I eventually, I traced the problem to a missing sysclk_init() in my code. This initialises the PLL so that the CPU clock runs at the speed of the PLL output. Otherwise, it runs at the input clock speed. In my case, 12MHz instead of 120MHz. I have NO idea how my code actually worked without it, or how USB starts up. I guess sysclk_init doesn’t manage the USB clock driver. After including this call in the initialisation routines, my code suddenly runs ten times faster, as the clock speed jumps from the clock input rate of 12MHz to the PLL output rate of 120MHz!
The performance of the data uploads over USB drops from 30 seconds to about 3 seconds. However, I then started to experience problems with other components that were previously reliable, before the speed rocketed. The Flash interface stopped working and tracing the code I found that functions in nand_flash_raw_smc.c hung when accessing Flash. There is no apparent reason for this, but rather than waste time trying to find out why, I just worked around the problem by adding __attribute__((optimize(0))) before the affected function definitions. This turns off optimisation for these functions and fixed the Flash issue. With such a small piece of code, it didn’t really affect performance, so I was happy to leave this as-is. The MRAM also stopped working as the SPI interface ran at a maximum rate. This was fixed by adding a microsecond delay after chip select and for some reason between sending the low and high bytes of the address. Weird, but OK, I’ll live with it for now.

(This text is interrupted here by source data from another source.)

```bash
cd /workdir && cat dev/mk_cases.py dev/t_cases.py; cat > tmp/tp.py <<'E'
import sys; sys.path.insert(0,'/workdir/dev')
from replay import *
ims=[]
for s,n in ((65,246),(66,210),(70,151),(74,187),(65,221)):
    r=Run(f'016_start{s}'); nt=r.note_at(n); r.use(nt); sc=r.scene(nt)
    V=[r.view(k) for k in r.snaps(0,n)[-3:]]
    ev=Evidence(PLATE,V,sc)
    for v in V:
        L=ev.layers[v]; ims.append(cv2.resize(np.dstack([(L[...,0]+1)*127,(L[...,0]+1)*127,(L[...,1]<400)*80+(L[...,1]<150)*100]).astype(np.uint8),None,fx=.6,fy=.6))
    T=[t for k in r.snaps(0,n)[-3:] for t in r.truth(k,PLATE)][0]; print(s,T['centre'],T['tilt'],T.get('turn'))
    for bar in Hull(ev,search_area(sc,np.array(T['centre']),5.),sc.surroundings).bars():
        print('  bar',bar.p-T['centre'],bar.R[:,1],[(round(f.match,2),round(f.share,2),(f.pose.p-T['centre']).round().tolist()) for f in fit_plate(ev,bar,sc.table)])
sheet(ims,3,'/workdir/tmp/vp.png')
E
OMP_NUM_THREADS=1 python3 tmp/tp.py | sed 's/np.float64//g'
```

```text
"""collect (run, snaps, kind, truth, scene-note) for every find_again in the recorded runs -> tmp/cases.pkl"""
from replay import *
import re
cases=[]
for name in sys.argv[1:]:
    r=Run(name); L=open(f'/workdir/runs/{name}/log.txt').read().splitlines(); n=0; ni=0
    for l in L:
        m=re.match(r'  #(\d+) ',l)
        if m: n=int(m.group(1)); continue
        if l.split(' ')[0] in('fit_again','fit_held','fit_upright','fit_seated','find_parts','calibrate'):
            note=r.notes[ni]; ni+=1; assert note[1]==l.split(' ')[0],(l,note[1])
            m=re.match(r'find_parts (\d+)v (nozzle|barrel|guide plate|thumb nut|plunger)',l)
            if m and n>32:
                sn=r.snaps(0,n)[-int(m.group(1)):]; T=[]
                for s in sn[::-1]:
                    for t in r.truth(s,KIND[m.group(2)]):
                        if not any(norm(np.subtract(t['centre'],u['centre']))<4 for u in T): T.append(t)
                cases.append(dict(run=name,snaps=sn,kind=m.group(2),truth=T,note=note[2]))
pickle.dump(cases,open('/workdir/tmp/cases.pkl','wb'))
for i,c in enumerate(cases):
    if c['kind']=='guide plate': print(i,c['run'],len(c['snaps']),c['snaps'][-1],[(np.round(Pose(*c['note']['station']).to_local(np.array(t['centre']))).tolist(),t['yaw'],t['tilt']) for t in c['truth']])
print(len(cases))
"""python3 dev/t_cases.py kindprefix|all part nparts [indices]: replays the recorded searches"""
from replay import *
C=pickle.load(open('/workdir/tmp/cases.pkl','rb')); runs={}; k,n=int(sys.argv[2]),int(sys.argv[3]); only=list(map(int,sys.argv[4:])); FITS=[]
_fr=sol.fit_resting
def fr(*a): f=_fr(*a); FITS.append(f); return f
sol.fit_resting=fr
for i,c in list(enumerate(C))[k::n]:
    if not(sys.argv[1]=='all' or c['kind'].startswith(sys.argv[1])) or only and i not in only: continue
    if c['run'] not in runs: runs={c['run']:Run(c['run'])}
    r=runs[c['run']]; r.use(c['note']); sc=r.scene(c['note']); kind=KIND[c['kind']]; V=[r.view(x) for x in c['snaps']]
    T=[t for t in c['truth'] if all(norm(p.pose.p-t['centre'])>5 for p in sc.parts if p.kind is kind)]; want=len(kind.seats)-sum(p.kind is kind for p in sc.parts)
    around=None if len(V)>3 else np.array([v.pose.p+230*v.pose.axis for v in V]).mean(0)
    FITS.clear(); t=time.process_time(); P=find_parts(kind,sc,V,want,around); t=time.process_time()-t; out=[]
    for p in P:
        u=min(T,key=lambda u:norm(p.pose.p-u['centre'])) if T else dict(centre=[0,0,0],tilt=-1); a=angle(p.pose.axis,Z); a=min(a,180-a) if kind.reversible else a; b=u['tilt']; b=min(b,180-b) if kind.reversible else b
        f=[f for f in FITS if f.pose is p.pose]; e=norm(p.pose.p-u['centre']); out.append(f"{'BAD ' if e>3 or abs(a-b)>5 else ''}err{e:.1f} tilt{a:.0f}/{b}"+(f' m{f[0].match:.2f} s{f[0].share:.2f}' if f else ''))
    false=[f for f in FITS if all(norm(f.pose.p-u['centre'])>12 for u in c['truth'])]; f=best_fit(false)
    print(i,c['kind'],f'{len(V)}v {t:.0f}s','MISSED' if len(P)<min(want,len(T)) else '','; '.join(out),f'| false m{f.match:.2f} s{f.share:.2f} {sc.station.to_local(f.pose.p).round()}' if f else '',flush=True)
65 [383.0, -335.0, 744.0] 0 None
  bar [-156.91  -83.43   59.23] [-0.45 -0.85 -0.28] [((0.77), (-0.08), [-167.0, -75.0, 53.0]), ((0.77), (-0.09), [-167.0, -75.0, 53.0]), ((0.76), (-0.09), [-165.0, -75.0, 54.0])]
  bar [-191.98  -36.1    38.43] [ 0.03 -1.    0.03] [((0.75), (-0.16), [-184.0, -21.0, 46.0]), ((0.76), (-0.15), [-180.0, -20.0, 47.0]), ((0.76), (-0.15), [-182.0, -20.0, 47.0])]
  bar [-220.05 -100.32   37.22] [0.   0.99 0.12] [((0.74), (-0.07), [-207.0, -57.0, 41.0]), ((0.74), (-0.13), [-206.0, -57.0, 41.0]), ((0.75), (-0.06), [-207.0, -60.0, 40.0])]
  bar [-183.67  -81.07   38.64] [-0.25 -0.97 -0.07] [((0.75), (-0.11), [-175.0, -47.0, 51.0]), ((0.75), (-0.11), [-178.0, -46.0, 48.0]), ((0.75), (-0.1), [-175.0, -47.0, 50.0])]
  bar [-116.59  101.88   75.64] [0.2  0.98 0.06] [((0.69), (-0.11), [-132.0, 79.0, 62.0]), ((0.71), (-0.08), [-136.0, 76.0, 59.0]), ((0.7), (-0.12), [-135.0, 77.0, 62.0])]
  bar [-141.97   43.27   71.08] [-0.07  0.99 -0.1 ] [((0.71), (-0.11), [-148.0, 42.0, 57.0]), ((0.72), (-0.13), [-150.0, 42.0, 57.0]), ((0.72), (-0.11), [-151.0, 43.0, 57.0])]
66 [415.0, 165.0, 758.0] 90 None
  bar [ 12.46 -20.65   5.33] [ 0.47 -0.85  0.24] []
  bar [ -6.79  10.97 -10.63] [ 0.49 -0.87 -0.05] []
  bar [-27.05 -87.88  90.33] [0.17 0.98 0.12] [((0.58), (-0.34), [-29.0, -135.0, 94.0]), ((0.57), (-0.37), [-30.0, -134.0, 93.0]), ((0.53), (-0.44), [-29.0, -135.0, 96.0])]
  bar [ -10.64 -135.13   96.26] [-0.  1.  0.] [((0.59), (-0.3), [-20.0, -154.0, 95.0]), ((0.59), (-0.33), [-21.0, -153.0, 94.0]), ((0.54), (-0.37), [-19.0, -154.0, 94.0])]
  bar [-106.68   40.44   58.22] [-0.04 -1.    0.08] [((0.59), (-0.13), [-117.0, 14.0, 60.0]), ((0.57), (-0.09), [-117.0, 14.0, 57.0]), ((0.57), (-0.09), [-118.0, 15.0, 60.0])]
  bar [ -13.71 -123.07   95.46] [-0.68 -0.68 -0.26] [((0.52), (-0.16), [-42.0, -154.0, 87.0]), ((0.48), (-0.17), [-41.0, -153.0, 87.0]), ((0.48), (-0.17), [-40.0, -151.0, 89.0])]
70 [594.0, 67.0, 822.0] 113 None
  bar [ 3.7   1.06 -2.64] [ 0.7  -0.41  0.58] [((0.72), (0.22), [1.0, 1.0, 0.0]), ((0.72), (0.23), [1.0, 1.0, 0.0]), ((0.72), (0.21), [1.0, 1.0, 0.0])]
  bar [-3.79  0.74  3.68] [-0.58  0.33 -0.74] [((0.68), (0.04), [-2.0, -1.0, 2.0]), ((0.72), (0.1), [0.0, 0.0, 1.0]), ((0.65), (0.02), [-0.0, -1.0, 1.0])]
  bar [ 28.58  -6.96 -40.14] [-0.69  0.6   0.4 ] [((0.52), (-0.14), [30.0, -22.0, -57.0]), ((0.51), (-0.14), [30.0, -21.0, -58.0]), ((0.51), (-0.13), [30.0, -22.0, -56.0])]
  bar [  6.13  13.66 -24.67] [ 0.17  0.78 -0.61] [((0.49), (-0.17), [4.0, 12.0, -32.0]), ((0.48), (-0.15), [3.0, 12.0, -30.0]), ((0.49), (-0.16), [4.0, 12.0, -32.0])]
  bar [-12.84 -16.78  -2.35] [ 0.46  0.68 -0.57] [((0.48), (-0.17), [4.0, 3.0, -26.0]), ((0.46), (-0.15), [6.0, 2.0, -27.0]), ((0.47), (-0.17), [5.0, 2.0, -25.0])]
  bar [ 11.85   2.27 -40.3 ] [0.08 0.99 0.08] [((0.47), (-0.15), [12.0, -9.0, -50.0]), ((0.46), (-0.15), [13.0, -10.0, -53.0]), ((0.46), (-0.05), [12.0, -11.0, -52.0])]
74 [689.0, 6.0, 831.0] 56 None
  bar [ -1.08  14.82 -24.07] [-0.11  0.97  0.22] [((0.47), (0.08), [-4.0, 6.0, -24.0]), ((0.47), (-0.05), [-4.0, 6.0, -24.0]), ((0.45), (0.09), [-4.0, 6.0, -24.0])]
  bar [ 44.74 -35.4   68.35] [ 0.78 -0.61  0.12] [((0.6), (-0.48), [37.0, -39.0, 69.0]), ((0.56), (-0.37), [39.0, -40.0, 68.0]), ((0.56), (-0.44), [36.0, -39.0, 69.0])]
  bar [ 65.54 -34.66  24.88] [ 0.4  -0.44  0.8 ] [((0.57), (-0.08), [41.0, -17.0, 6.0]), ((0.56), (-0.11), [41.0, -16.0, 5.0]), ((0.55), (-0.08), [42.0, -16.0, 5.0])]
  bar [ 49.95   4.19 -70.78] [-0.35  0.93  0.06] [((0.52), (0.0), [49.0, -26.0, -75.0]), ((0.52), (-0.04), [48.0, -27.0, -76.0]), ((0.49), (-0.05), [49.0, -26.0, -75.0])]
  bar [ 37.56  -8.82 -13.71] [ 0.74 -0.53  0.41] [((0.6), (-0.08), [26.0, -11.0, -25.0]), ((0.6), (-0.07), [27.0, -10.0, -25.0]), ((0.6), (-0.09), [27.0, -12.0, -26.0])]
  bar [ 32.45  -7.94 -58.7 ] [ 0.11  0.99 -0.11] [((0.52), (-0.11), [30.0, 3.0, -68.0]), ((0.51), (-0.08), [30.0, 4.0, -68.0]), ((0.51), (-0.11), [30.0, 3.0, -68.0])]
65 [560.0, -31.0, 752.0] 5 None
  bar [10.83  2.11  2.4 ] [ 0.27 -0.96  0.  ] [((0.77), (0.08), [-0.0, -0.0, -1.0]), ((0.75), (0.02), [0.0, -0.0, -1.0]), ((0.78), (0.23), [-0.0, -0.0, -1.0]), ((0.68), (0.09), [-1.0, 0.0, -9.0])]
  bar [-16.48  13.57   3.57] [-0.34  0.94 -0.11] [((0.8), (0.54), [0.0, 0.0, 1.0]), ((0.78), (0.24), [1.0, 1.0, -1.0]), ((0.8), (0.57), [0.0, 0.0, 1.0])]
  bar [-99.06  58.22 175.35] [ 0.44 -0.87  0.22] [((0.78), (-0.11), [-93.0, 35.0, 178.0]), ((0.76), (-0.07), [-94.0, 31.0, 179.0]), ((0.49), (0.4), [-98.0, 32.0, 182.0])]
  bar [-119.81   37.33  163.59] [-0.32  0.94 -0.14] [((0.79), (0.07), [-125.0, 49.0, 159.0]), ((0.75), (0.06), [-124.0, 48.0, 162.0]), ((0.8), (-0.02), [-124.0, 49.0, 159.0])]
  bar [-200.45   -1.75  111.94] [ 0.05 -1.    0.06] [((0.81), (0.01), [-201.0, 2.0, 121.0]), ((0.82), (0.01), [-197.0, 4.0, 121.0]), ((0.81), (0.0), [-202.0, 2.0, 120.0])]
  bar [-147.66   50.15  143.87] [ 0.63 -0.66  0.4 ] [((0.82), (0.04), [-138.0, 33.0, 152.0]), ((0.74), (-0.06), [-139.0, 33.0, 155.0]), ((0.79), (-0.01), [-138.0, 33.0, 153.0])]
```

I’ve seen speed problems like this in the Atmel ASF before when you turn on optimisations, some of the standard library functions stop working. I guess they’re not tested against fully optimised code. If you come across this problem yourself, my advice is to change the optimisation of the “Debug” version to -O3 and trace the code until it hangs. Try adding the __attribute__((optimize(0))) above the function to see if this fixes the problem. You can then turn optimisation off again (-O0) in the Debug version and the Release version should then work properly.
Boot from flash on power on is about half a second, including the time it takes for the SAM4S to start, so I was pretty pleased with the performance. Upload to Flash (option 3 in the screen grab) or direct programming (option 1) is roughly equivalent at 3-4 seconds. Good enough as a prototype code. If you’re interested, my code is posted on GitHub.
There is enough of this monitor program functional now to move onto coding the SPI interface in the FPGA. The SPI interface is a key function as it handles both the debug port and the backing-store requests from the FPGA. The SPI interface sits outside the CPC HDL and handles traffic between the FPGA and SAM4S at 40MHz / 5MB/s.
This is my next target. I hope to have the SPI interface connected to the support Z80 CPU before I’m back at work in the New Year.